Sometimes, it is not a one-to-one correspondance: For example, iter(obj) returns an iterator for an object, and will work even if __iter__ is not defined. If not defined, it goes on to look if the object defines __getitem__ and will return an iterator accessing the object index-wise (like an array).
This goes together with Python's Duck Typing, we care only about what we can do with an object, not that it is of a particular type.
Actually, those aren't "static" methods in the way you are thinking about them. They are built-in functions that really just alias to certain methods on python objects that implement them.
>>> class Foo(object):
... def __len__(self):
... return 42
...
>>> f = Foo()
>>> len(f)
42
These are always available to be called whether or not the object implements them or not. The point is to have some consistency. Instead of some class having a method called length() and another called size(), the convention is to implement len and let the callers always access it by the more readable len(obj) instead of obj.methodThatDoesSomethingCommon
I thought the reason was so these basic operations could be done on iterators with the same interface as containers. However, it actually doesn't work with len:
def foo():
for i in range(10):
yield i
print len(foo())
... fails with TypeError. len() won't consume and count an iterator; it only works with objects that have a __len__ call.
So, as far as I'm concerned, len() shouldn't exist. It's much more natural to say obj.len than len(obj), and much more consistent with the rest of the language and the standard library. We don't say append(lst, 1); we say lst.append(1).

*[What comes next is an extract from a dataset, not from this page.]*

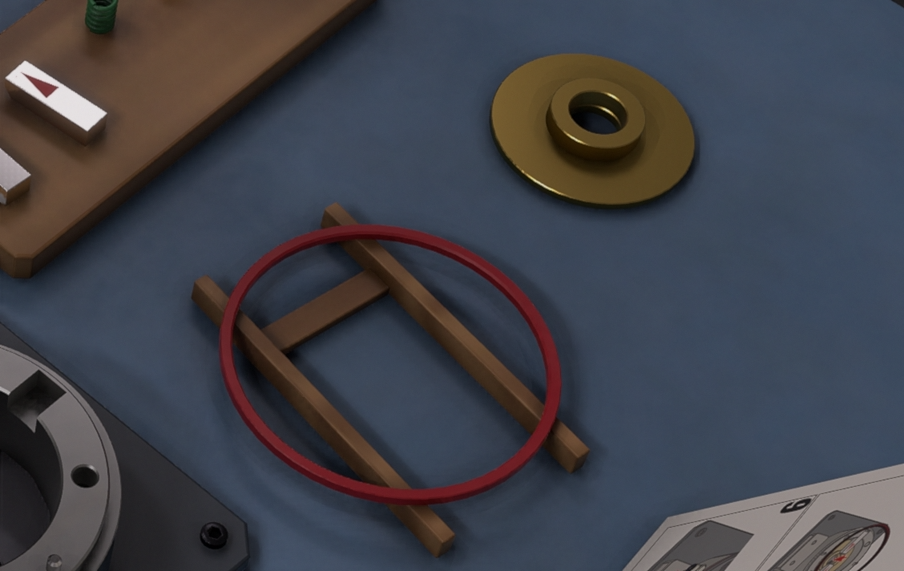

Having a separate global method for length is an odd, inconsistent special case, and eats a very obvious name in the global namespace, which is a very bad habit of Python.
This is unrelated to duck typing; you can say getattr(obj, "len") to decide whether you can use len on an object just as easily--and much more consistently--than you can use getattr(obj, "__len__").
All that said, as language warts go--for those who consider this a wart--this is a very easy one to live with.
On the other hand, min and max do work on iterators, which gives them a use apart from any particular object. This is straightforward, so I'll just give an example:
import random
def foo():
for i in range(10):
yield random.randint(0, 100)
print max(foo())
However, there are no __min__ or __max__ methods to override its behavior, so there's no consistent way to provide efficient searching for sorted containers. If a container is sorted on the same key that you're searching, min/max are O(1) operations instead of O(n), and the only way to expose that is by a different, inconsistent method. (This could be fixed in the language relatively easily, of course.)
To follow up with another issue with this: it prevents use of Python's method binding. As a simple, contrived example, you can do this to supply a function to add values to a list:
def add(f):
f(1)
f(2)
f(3)
lst = []
add(lst.append)
print lst
and this works on all member functions. You can't do that with min, max or len, though, since they're not methods of the object they operate on. Instead, you have to resort to functools.partial, a clumsy second-class workaround common in other languages.
Of course, this is an uncommon case; but it's the uncommon cases that tell us about a language's consistency.